Why do audiences find my narratives limitedly appealing? They are similar in some regards to the entire literary opus. In what ways are they disimilar? Am i hitting readers over the head with a message? I now do know what my message is. Or is my message missing the accessibility mark?

One core convention across the literary opus is an expression of a moral message. E.M. Forster famously disapproves of moral messages of the nobility rewarded, ignobility punished type: poetic justice. I feel the same way. Poetic justice expresses a limited dimensionality that is not "true to life," the latter, Realism and following literary era conventions. Ignobility is often rewarded, nobility often punished in real life. I like to believe time wounds all heels, but know in my heart that is not true. Avoiding poetic justice in and of itself limits audience appeal. Mass culture loves poetic justice.
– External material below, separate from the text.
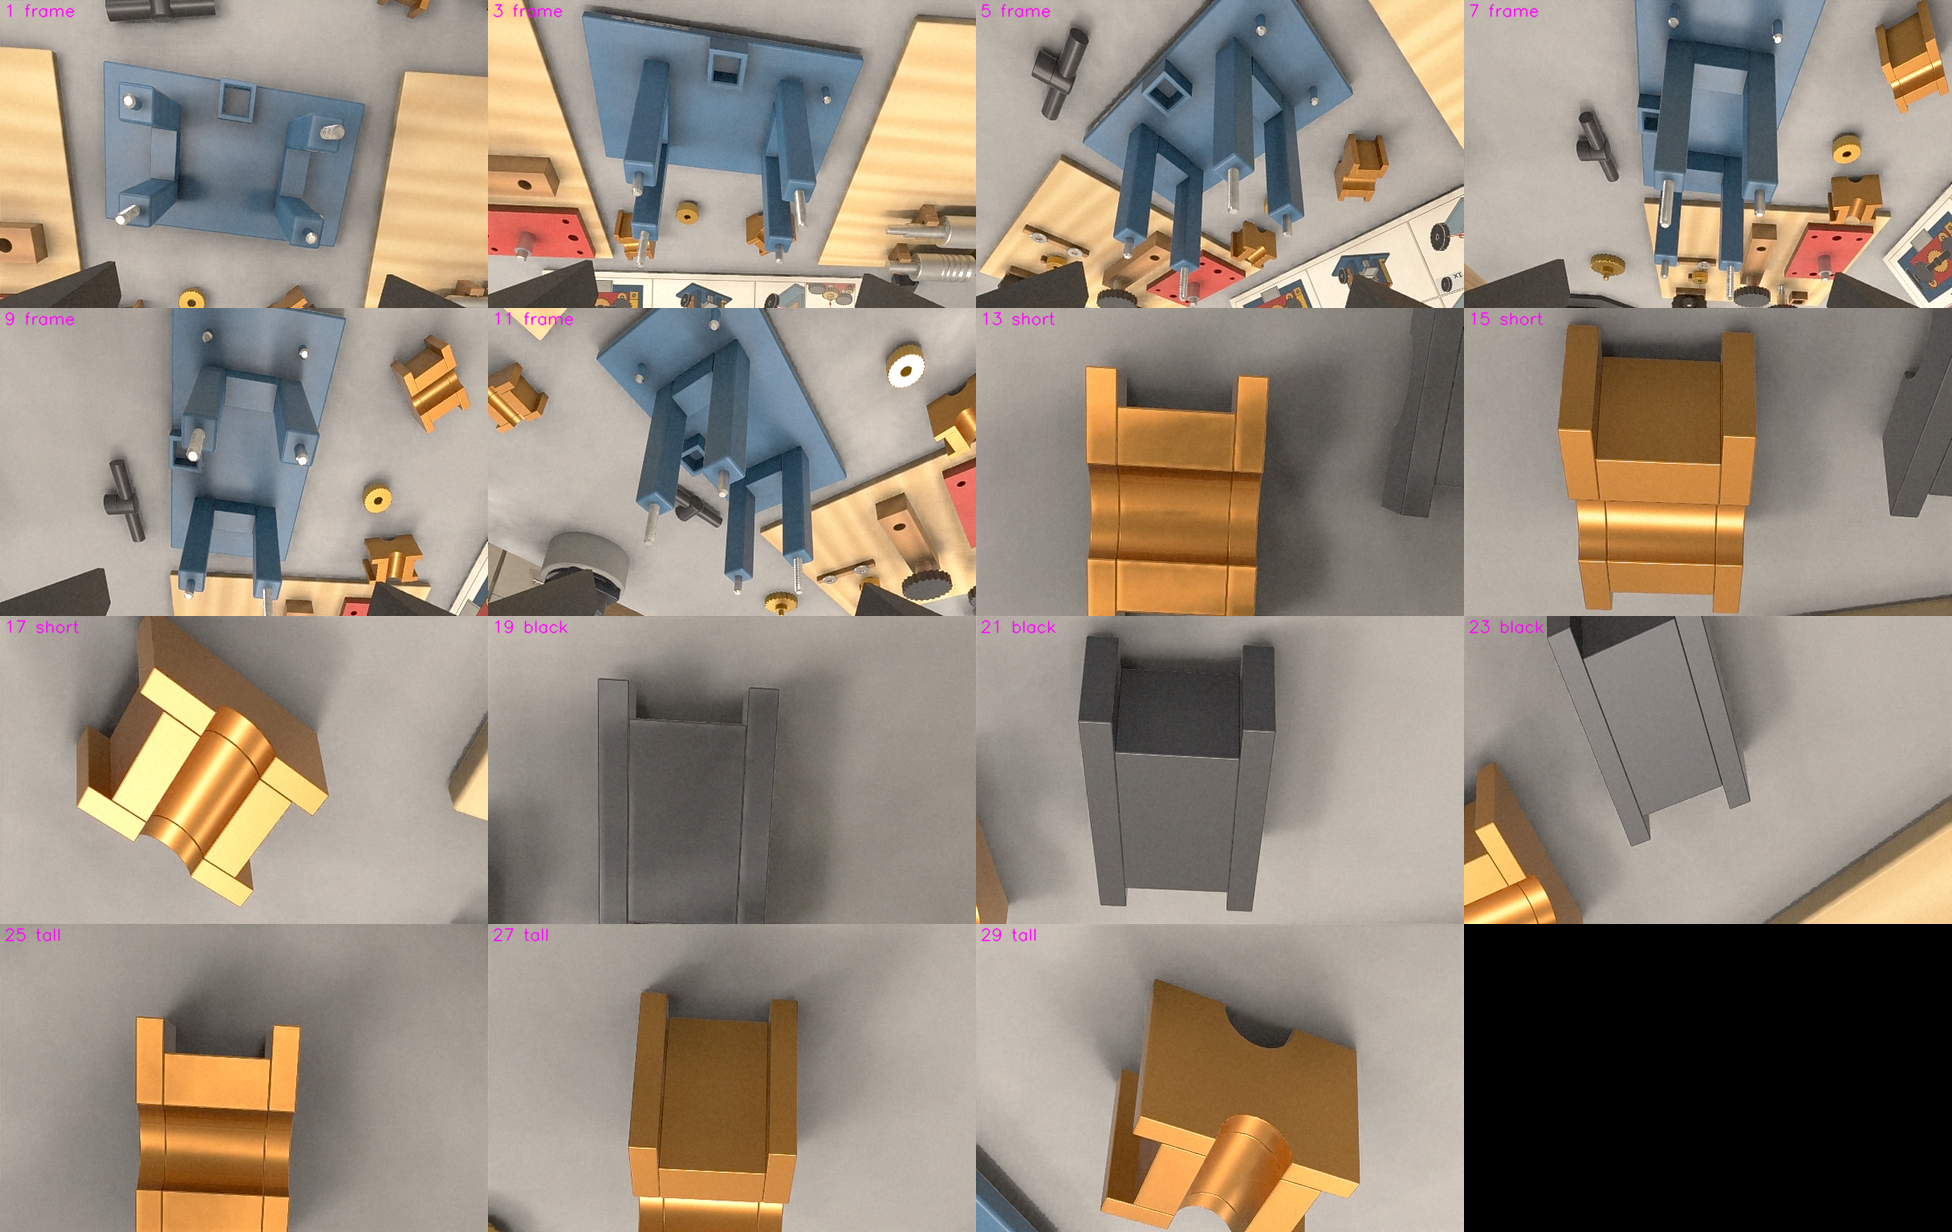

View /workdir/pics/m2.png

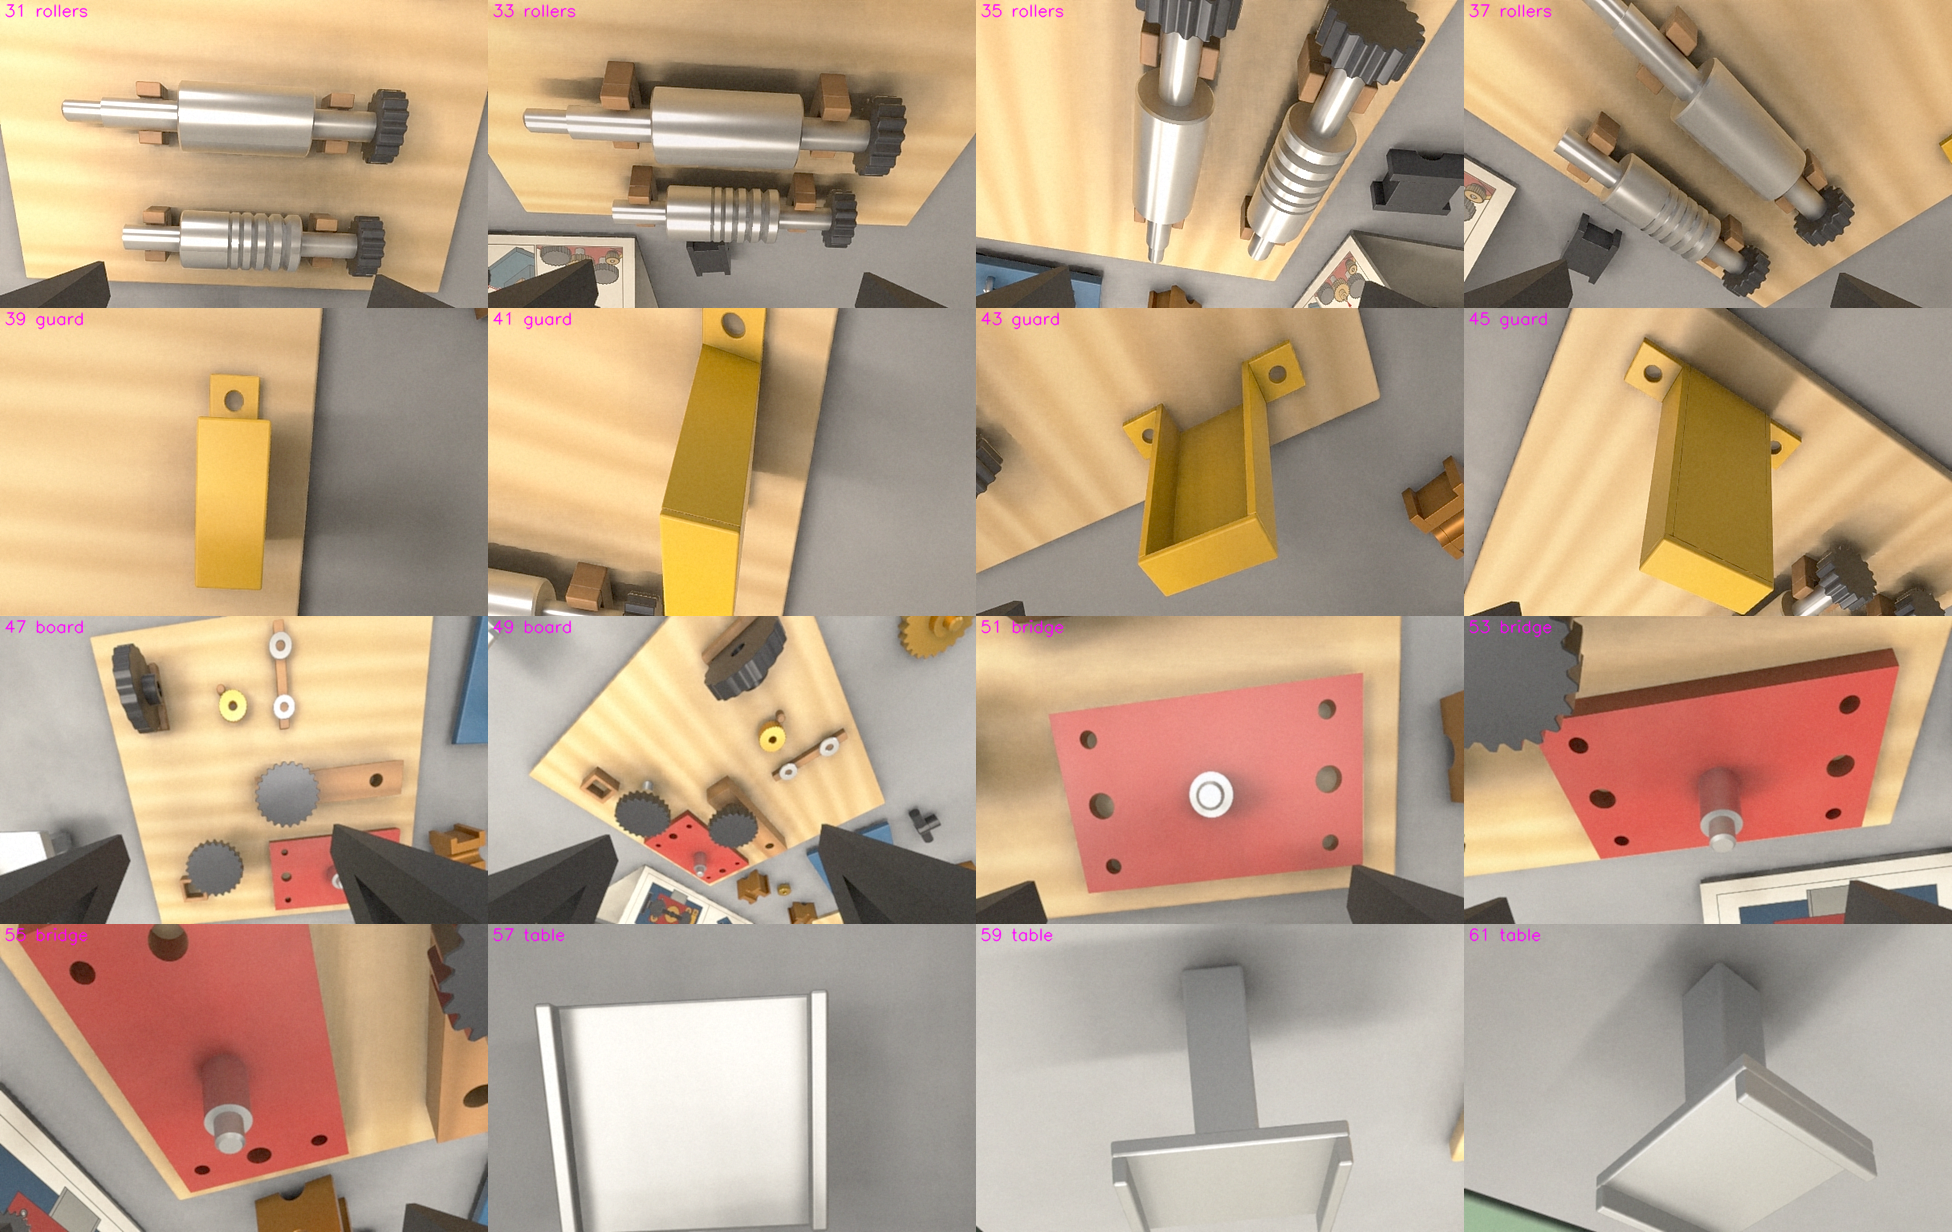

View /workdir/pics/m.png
The trail now blazed ahead isn't so much for me a matter of reflecting or deflecting poetic justice as one of packaging the message accessibly so that targeted readers feel common cause. The novels, short stories, and creative nonfiction narratives I most enjoy are ones where the protagonist experiences a profound identity crisis, a fractured identity and works through to a reintegration. I find this so very basic structural model in all that I've read or viewed narrative-wise, no matter what.

That structural formula is not what I realized; which is, readers with whom I want to find common cause, we derive reading satisfaction and fulfillment differently from mass culture craving poetic justice for feel-good appeal. We enjoy and crave the delicious ironies that real life is, that we are proportionately weighted in our nobility and ignobility measures and accept that's human. In narrative, we can vicariously and risk-free explore our ignobility and nobility.

Then the opening craft, voice, appeal that has up until now eluded me, is an antagonizing event that puts a protagonist into identity crisis fracture; the crisis causes questioning and challenging clashes with presupposed notions of moral propriety; a reintegration at great personal cost on a new-normal moral plane the outcome; underneath, an indictment against uncivil society alienating us. These are my people; this is my message; this is my epiphany.